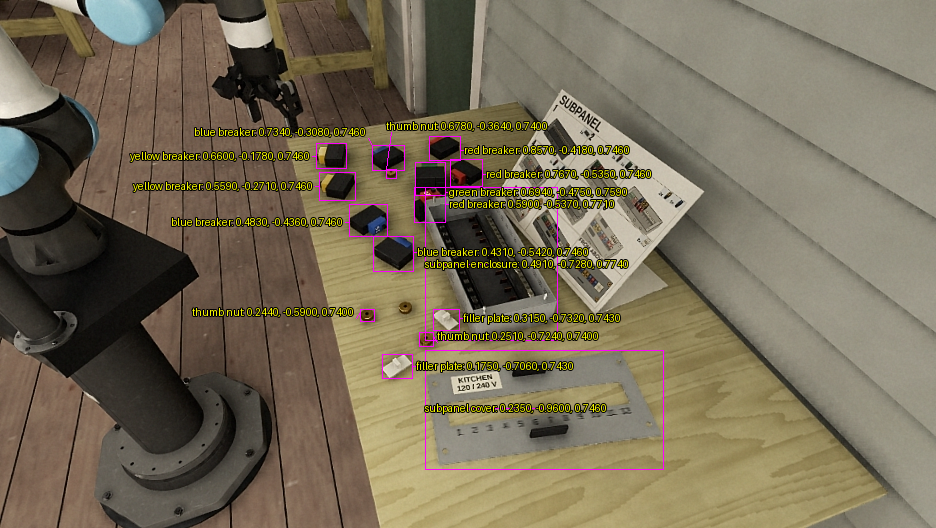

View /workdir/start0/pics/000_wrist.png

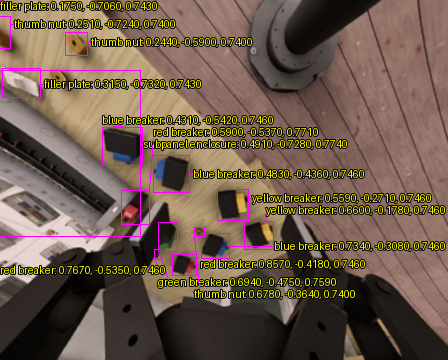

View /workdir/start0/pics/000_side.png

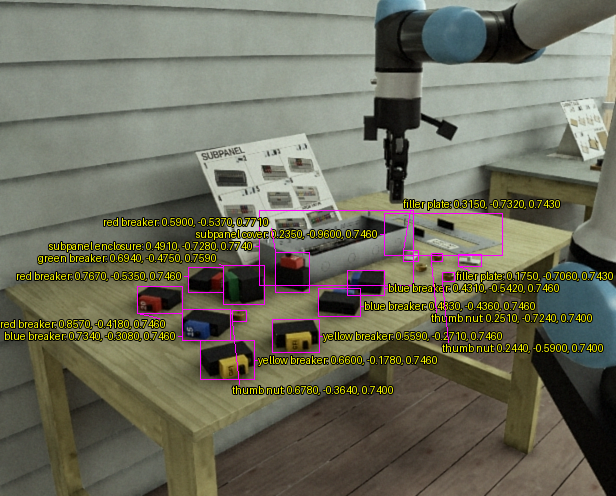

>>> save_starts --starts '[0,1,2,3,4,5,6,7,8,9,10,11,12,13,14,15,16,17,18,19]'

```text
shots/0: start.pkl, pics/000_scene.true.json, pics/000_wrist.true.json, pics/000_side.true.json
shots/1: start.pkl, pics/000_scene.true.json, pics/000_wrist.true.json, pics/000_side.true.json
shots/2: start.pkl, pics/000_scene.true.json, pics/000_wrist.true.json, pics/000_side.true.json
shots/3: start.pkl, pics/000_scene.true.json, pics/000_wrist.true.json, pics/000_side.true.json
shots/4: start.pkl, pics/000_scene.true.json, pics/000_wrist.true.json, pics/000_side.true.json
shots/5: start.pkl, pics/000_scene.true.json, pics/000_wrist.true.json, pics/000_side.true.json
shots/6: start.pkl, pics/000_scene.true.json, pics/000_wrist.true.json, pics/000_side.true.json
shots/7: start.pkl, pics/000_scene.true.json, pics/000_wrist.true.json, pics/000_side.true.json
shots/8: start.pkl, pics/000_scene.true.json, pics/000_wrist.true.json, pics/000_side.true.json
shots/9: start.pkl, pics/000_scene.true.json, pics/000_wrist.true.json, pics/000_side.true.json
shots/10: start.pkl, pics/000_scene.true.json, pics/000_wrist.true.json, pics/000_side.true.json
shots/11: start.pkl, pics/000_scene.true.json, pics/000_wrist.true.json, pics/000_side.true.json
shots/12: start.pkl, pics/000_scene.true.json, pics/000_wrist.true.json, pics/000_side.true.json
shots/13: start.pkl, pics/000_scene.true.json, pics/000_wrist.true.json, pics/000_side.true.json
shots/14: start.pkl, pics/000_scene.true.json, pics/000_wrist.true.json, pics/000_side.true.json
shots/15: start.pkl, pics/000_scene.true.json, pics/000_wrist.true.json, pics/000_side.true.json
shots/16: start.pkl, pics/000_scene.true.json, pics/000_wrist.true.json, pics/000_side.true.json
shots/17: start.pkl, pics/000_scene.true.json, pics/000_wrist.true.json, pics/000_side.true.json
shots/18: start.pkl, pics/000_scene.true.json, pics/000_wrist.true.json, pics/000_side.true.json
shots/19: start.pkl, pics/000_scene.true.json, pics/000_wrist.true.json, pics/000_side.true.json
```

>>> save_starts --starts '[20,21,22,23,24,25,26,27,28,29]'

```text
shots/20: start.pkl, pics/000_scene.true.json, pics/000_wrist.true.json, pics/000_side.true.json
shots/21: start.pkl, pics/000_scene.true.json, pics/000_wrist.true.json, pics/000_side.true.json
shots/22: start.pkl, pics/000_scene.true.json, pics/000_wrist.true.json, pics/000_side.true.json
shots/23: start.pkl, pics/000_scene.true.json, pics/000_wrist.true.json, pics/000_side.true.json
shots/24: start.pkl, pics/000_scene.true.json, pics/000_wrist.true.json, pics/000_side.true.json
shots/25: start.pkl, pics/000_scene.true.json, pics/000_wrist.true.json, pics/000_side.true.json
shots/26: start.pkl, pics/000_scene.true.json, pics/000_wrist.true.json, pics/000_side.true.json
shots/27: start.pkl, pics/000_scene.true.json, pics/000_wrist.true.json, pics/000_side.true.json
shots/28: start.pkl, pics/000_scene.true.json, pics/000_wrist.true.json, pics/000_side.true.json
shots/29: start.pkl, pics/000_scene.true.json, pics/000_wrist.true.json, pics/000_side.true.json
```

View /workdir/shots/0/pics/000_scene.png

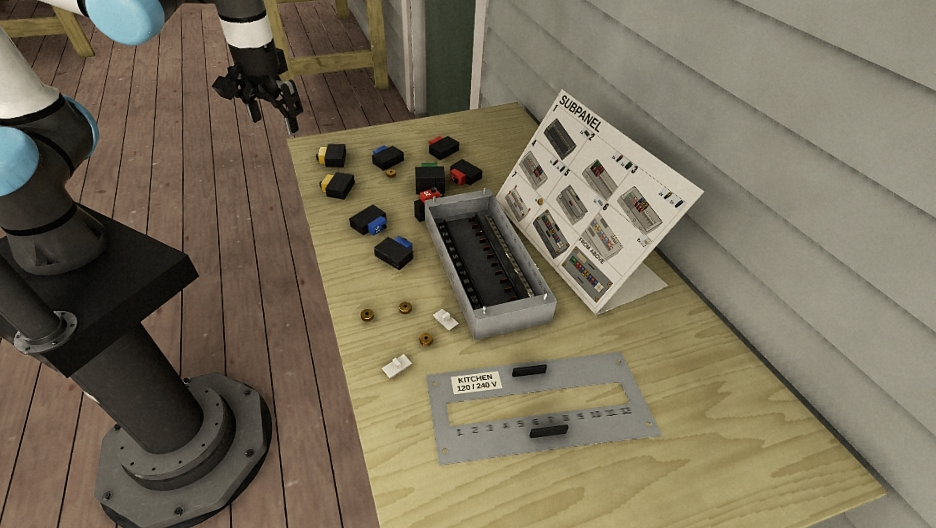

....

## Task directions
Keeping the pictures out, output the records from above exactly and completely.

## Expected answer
View /workdir/start0/pics/000_wrist.png


View /workdir/start0/pics/000_side.png


>>> save_starts --starts '[0,1,2,3,4,5,6,7,8,9,10,11,12,13,14,15,16,17,18,19]'

```text
shots/0: start.pkl, pics/000_scene.true.json, pics/000_wrist.true.json, pics/000_side.true.json
shots/1: start.pkl, pics/000_scene.true.json, pics/000_wrist.true.json, pics/000_side.true.json
shots/2: start.pkl, pics/000_scene.true.json, pics/000_wrist.true.json, pics/000_side.true.json
shots/3: start.pkl, pics/000_scene.true.json, pics/000_wrist.true.json, pics/000_side.true.json
shots/4: start.pkl, pics/000_scene.true.json, pics/000_wrist.true.json, pics/000_side.true.json
shots/5: start.pkl, pics/000_scene.true.json, pics/000_wrist.true.json, pics/000_side.true.json
shots/6: start.pkl, pics/000_scene.true.json, pics/000_wrist.true.json, pics/000_side.true.json
shots/7: start.pkl, pics/000_scene.true.json, pics/000_wrist.true.json, pics/000_side.true.json
shots/8: start.pkl, pics/000_scene.true.json, pics/000_wrist.true.json, pics/000_side.true.json
shots/9: start.pkl, pics/000_scene.true.json, pics/000_wrist.true.json, pics/000_side.true.json
shots/10: start.pkl, pics/000_scene.true.json, pics/000_wrist.true.json, pics/000_side.true.json
shots/11: start.pkl, pics/000_scene.true.json, pics/000_wrist.true.json, pics/000_side.true.json
shots/12: start.pkl, pics/000_scene.true.json, pics/000_wrist.true.json, pics/000_side.true.json
shots/13: start.pkl, pics/000_scene.true.json, pics/000_wrist.true.json, pics/000_side.true.json
shots/14: start.pkl, pics/000_scene.true.json, pics/000_wrist.true.json, pics/000_side.true.json
shots/15: start.pkl, pics/000_scene.true.json, pics/000_wrist.true.json, pics/000_side.true.json
shots/16: start.pkl, pics/000_scene.true.json, pics/000_wrist.true.json, pics/000_side.true.json
shots/17: start.pkl, pics/000_scene.true.json, pics/000_wrist.true.json, pics/000_side.true.json
shots/18: start.pkl, pics/000_scene.true.json, pics/000_wrist.true.json, pics/000_side.true.json
shots/19: start.pkl, pics/000_scene.true.json, pics/000_wrist.true.json, pics/000_side.true.json
```

>>> save_starts --starts '[20,21,22,23,24,25,26,27,28,29]'

```text
shots/20: start.pkl, pics/000_scene.true.json, pics/000_wrist.true.json, pics/000_side.true.json
shots/21: start.pkl, pics/000_scene.true.json, pics/000_wrist.true.json, pics/000_side.true.json
shots/22: start.pkl, pics/000_scene.true.json, pics/000_wrist.true.json, pics/000_side.true.json
shots/23: start.pkl, pics/000_scene.true.json, pics/000_wrist.true.json, pics/000_side.true.json
shots/24: start.pkl, pics/000_scene.true.json, pics/000_wrist.true.json, pics/000_side.true.json
shots/25: start.pkl, pics/000_scene.true.json, pics/000_wrist.true.json, pics/000_side.true.json
shots/26: start.pkl, pics/000_scene.true.json, pics/000_wrist.true.json, pics/000_side.true.json
shots/27: start.pkl, pics/000_scene.true.json, pics/000_wrist.true.json, pics/000_side.true.json
shots/28: start.pkl, pics/000_scene.true.json, pics/000_wrist.true.json, pics/000_side.true.json
shots/29: start.pkl, pics/000_scene.true.json, pics/000_wrist.true.json, pics/000_side.true.json
```

View /workdir/shots/0/pics/000_scene.png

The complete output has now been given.